Here we see the Info Tech sector and the 30 day moving average of Nasdaq lows. What we notice is that new lows are approaching a level previously associated with BEAR markets while the index itself is at an all time high.


It's not hard to imagine that following the pandemic and the inflation of the super asset bubble spawned by the global central bank bailout, that there now exist RECORD accumulated fragilities that will not withstand a risk off event. We got a small taste of that earlier this year during the Gamestop debacle. There were more broker outages last January than there were during the March 2020 meltdown. Crypto alone is 2x subprime in magnitude. 

Here we see that Nasdaq down volume has been increasing for YEARS as speculators onboard more and more and more leverage.

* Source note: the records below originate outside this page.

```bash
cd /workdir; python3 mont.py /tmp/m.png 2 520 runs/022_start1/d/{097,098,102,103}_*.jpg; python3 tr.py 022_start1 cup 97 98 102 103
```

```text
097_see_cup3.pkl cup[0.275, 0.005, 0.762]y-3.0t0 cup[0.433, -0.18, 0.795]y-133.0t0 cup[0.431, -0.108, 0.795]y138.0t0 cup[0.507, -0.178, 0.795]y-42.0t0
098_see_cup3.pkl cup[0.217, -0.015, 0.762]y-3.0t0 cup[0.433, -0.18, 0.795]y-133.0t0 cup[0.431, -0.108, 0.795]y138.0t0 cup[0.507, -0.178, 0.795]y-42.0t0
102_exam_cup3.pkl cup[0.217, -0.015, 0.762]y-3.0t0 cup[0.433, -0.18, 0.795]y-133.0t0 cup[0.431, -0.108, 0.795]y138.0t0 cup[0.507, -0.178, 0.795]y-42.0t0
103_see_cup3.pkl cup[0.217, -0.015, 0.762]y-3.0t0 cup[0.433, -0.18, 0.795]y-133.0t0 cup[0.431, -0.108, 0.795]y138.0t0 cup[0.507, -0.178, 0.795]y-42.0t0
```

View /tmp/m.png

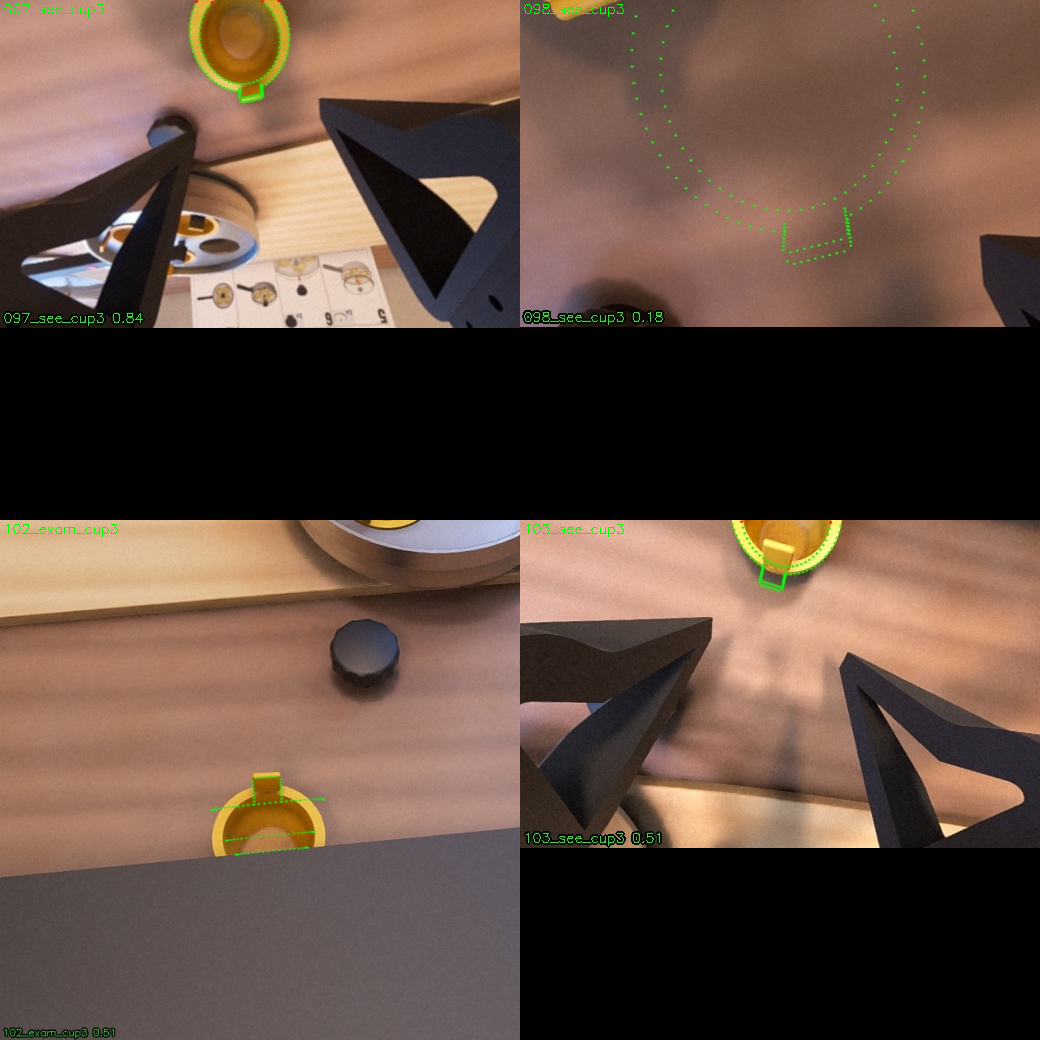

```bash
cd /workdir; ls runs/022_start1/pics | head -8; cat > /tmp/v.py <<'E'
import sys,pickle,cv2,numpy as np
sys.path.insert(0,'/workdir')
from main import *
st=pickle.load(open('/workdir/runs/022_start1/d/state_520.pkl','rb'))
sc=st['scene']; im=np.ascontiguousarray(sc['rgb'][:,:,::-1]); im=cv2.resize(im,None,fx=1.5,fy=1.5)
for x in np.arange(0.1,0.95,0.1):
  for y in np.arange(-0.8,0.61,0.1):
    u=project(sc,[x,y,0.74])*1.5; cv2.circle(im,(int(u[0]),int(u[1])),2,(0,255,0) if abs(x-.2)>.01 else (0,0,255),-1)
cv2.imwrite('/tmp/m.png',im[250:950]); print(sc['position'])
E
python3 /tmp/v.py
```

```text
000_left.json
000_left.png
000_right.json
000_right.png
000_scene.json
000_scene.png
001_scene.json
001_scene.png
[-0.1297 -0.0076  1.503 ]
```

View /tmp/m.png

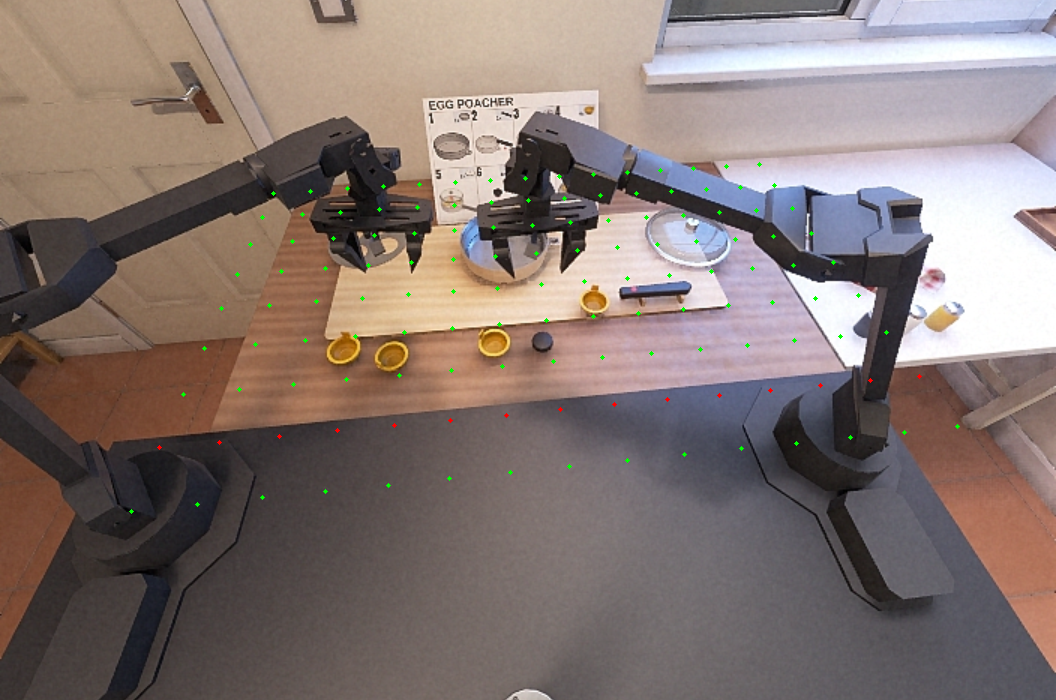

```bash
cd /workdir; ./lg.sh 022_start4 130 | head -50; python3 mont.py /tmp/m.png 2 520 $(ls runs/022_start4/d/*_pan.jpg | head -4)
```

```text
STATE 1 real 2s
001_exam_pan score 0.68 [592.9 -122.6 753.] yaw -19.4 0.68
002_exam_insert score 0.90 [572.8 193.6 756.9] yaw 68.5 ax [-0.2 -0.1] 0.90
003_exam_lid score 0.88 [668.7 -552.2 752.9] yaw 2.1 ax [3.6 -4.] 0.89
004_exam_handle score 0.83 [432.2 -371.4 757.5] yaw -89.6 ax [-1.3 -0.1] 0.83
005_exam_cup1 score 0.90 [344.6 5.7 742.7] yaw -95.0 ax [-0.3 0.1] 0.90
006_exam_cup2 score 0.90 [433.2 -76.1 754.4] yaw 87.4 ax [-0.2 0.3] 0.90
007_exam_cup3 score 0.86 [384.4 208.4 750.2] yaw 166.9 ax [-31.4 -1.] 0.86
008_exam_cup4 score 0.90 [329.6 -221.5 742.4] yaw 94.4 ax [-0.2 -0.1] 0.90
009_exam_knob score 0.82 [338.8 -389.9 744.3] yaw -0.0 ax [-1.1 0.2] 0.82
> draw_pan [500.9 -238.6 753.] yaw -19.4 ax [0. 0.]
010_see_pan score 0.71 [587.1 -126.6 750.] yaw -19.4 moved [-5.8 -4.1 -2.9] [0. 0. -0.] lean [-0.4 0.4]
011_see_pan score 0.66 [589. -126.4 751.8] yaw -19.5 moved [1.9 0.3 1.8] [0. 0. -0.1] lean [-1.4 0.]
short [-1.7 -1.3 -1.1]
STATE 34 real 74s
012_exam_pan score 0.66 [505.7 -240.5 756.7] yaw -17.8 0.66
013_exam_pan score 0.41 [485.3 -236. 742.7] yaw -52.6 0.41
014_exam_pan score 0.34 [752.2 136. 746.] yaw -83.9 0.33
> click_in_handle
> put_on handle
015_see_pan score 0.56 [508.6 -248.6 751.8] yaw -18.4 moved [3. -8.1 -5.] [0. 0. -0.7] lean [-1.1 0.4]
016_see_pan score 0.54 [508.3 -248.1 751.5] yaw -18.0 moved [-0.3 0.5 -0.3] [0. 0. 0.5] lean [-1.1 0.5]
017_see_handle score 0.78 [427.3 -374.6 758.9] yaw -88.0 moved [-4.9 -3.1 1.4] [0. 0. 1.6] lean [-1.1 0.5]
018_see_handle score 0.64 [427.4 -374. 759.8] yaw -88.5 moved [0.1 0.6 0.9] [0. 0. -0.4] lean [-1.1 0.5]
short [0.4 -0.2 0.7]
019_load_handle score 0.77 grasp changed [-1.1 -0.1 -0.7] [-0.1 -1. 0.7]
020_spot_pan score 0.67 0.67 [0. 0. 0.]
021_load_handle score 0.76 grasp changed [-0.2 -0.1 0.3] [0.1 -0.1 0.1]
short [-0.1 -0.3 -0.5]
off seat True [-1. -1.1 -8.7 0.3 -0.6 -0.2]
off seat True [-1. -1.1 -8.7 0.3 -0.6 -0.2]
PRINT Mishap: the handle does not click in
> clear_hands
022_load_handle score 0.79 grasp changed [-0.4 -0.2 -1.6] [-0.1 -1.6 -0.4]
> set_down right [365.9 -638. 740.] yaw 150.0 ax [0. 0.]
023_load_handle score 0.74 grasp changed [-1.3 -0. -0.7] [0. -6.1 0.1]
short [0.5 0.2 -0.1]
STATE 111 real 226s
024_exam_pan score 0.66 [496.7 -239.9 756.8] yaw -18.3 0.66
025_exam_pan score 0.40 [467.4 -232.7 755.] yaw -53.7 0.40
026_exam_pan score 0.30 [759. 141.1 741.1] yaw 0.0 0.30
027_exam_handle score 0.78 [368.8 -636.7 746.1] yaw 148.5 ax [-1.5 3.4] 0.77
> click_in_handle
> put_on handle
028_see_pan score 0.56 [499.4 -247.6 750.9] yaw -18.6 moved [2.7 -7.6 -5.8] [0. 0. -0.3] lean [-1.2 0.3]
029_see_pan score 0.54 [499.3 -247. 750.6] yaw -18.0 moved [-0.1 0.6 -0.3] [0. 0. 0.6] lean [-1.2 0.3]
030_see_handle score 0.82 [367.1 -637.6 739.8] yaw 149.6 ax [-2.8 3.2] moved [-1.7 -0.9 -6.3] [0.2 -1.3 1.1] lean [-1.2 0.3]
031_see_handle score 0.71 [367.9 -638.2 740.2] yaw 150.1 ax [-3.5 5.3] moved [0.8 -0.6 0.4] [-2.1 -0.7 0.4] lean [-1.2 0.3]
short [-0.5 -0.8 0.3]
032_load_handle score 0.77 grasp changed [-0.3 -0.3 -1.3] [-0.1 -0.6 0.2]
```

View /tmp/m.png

Therefore, what I envision coming soon is widespread trading system outages. Server failures. Internet connections over-loaded. Help desks non-responsive. Investors panicking, unable to get out. Limit down moves followed by limit up moves which will lock prices and prevent markets from clearing. Margin clerks front-running their clients to liquidate their most prized assets because the junk assets are bidless. Risk asset correlations at 100%. 

And then will come the rumours. This or that entity is now in default, followed by massive hedge fund redemptions. Does anyone remember the Archegos Capital Management implosion circa March of this year? Back in February the global Nasdaq reached a peak and imploded. Archegos held several Chinese internet stocks that were imploding. They also held several U.S. media companies. When the prime brokers realized they were ALL exposed to massive margin loan losses they started selling down Archegos assets indiscriminately, leading to MASSIVE losses for Credit Suisse and Nomura two brokers that were laggards in the fire sale. 

ViacomCBS was one of the stocks that was affected by this liquidation event. Here we see that it has in no way recovered. 

Picture this scenario on a 100x scale. Because that's what is coming. 

When the smoke clears will there by buying opportunities? Yes, many. However, these will mostly be relatively short-term trades. Few assets will be safe holding for long periods of time until the full extent of damage is revealed.